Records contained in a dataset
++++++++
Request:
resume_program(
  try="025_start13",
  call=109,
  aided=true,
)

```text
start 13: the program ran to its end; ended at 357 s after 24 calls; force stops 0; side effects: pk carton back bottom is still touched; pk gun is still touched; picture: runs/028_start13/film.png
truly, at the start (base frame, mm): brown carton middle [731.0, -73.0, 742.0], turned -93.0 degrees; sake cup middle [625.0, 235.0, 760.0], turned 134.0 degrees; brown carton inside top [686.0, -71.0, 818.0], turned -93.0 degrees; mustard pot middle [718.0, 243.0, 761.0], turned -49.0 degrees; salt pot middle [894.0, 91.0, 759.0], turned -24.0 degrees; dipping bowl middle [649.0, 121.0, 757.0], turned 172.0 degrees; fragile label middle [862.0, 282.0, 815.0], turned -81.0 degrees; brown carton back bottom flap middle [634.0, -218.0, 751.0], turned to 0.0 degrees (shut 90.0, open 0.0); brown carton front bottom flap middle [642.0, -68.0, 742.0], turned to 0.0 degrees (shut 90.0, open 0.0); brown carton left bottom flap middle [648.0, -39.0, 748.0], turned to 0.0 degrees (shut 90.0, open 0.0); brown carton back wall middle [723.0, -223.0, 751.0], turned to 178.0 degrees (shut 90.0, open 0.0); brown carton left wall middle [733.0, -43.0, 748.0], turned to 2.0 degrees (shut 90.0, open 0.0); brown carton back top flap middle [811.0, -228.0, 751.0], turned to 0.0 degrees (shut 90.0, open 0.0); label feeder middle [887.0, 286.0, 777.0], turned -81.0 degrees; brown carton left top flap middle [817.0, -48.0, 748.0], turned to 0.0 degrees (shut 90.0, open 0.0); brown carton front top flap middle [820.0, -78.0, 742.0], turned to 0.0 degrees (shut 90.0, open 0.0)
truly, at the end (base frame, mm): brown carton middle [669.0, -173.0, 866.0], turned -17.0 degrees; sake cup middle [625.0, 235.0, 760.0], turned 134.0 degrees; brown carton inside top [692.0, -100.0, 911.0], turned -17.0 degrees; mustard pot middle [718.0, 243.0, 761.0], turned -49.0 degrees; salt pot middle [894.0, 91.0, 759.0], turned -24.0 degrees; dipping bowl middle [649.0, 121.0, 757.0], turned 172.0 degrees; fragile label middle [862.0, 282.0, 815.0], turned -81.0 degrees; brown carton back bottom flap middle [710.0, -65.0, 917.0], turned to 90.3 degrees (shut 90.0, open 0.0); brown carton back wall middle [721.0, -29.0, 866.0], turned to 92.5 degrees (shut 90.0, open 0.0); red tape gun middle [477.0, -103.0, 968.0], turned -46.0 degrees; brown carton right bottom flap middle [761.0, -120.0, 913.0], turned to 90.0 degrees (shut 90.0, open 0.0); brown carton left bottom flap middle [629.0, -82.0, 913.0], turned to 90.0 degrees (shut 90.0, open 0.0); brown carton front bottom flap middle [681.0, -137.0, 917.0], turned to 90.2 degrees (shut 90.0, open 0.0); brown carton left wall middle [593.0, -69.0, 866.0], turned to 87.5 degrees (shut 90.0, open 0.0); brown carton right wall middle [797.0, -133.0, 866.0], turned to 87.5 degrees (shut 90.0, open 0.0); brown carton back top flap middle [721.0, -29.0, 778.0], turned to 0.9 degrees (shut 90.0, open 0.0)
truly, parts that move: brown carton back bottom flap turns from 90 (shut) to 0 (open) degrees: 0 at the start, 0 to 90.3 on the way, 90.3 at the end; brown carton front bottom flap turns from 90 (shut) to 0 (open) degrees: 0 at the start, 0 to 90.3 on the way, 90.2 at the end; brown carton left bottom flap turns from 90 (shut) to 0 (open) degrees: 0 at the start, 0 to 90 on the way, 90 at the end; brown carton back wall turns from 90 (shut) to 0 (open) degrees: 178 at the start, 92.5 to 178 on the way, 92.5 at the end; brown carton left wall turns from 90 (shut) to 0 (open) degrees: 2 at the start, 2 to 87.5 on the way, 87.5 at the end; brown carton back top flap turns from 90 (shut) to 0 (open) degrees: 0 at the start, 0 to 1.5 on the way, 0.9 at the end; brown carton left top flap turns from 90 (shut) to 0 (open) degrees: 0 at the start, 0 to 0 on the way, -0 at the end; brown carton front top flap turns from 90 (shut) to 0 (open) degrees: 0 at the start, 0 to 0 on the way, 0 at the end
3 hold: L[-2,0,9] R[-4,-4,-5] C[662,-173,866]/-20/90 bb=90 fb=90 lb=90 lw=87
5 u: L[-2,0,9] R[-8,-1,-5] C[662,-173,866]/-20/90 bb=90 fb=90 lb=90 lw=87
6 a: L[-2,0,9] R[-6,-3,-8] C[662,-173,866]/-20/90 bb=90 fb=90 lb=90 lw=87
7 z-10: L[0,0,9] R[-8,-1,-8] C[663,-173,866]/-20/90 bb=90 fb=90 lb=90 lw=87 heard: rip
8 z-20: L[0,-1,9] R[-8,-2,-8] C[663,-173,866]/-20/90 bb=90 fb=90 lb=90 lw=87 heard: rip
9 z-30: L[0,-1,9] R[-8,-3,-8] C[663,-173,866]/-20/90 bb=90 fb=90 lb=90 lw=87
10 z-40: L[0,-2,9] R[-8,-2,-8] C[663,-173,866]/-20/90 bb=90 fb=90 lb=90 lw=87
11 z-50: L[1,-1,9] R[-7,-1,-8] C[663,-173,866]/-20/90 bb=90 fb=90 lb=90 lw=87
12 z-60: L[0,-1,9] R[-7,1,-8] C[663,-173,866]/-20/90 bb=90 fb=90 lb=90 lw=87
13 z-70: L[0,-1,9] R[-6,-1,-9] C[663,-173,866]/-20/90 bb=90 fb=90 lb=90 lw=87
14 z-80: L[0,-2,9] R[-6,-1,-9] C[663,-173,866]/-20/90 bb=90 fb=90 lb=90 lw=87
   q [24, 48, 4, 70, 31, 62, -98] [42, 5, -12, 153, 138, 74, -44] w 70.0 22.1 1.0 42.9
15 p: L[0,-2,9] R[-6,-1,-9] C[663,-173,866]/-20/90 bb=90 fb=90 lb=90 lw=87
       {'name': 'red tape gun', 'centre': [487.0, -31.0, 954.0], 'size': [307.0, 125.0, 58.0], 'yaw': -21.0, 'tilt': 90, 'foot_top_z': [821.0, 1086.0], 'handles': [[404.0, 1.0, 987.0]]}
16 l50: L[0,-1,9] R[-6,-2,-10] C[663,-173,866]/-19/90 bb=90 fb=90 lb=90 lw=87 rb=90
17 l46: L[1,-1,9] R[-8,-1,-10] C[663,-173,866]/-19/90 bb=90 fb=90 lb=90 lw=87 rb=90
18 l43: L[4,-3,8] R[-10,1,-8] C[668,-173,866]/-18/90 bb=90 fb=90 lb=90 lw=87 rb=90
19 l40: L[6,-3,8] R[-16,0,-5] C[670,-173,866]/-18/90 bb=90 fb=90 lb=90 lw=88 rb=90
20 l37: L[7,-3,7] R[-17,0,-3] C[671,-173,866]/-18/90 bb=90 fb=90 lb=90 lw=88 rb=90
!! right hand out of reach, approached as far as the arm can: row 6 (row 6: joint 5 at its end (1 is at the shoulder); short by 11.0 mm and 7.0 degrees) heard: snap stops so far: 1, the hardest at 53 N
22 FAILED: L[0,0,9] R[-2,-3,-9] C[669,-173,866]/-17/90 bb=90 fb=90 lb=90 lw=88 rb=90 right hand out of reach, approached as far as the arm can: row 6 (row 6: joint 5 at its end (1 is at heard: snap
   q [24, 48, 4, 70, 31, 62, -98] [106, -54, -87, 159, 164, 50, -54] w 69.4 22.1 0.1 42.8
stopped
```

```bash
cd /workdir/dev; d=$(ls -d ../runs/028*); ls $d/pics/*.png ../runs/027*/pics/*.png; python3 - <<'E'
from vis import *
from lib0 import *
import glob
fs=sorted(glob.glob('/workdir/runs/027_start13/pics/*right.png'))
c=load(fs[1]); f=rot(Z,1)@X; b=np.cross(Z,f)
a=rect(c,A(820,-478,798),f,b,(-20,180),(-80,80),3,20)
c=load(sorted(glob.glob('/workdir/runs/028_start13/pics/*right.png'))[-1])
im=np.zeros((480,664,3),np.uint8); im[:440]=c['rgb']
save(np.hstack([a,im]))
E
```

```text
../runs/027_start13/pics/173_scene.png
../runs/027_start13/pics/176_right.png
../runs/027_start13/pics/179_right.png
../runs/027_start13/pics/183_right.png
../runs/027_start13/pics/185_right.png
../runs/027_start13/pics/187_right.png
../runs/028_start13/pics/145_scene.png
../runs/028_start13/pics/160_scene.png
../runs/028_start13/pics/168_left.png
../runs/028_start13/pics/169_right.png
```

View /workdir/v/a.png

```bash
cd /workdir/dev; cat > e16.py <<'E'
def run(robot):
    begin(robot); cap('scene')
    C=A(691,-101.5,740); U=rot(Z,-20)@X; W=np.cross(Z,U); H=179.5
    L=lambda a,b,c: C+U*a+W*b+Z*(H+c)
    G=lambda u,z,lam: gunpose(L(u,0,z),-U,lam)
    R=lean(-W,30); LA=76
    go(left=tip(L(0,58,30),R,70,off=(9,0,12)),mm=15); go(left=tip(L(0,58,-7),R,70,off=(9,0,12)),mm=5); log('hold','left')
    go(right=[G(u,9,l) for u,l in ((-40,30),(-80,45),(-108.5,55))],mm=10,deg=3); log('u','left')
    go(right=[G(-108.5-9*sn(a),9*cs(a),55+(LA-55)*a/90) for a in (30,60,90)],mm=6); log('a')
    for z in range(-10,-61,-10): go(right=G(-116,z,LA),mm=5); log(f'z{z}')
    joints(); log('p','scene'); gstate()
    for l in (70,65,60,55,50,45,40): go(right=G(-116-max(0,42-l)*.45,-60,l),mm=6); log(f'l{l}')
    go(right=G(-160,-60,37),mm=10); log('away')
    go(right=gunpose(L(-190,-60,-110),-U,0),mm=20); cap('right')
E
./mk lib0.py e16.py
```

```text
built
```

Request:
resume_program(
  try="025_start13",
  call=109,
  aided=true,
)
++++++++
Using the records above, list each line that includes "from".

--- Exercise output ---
truly, parts that move: brown carton back bottom flap turns from 90 (shut) to 0 (open) degrees: 0 at the start, 0 to 90.3 on the way, 90.3 at the end; brown carton front bottom flap turns from 90 (shut) to 0 (open) degrees: 0 at the start, 0 to 90.3 on the way, 90.2 at the end; brown carton left bottom flap turns from 90 (shut) to 0 (open) degrees: 0 at the start, 0 to 90 on the way, 90 at the end; brown carton back wall turns from 90 (shut) to 0 (open) degrees: 178 at the start, 92.5 to 178 on the way, 92.5 at the end; brown carton left wall turns from 90 (shut) to 0 (open) degrees: 2 at the start, 2 to 87.5 on the way, 87.5 at the end; brown carton back top flap turns from 90 (shut) to 0 (open) degrees: 0 at the start, 0 to 1.5 on the way, 0.9 at the end; brown carton left top flap turns from 90 (shut) to 0 (open) degrees: 0 at the start, 0 to 0 on the way, -0 at the end; brown carton front top flap turns from 90 (shut) to 0 (open) degrees: 0 at the start, 0 to 0 on the way, 0 at the end
from vis import *
from lib0 import *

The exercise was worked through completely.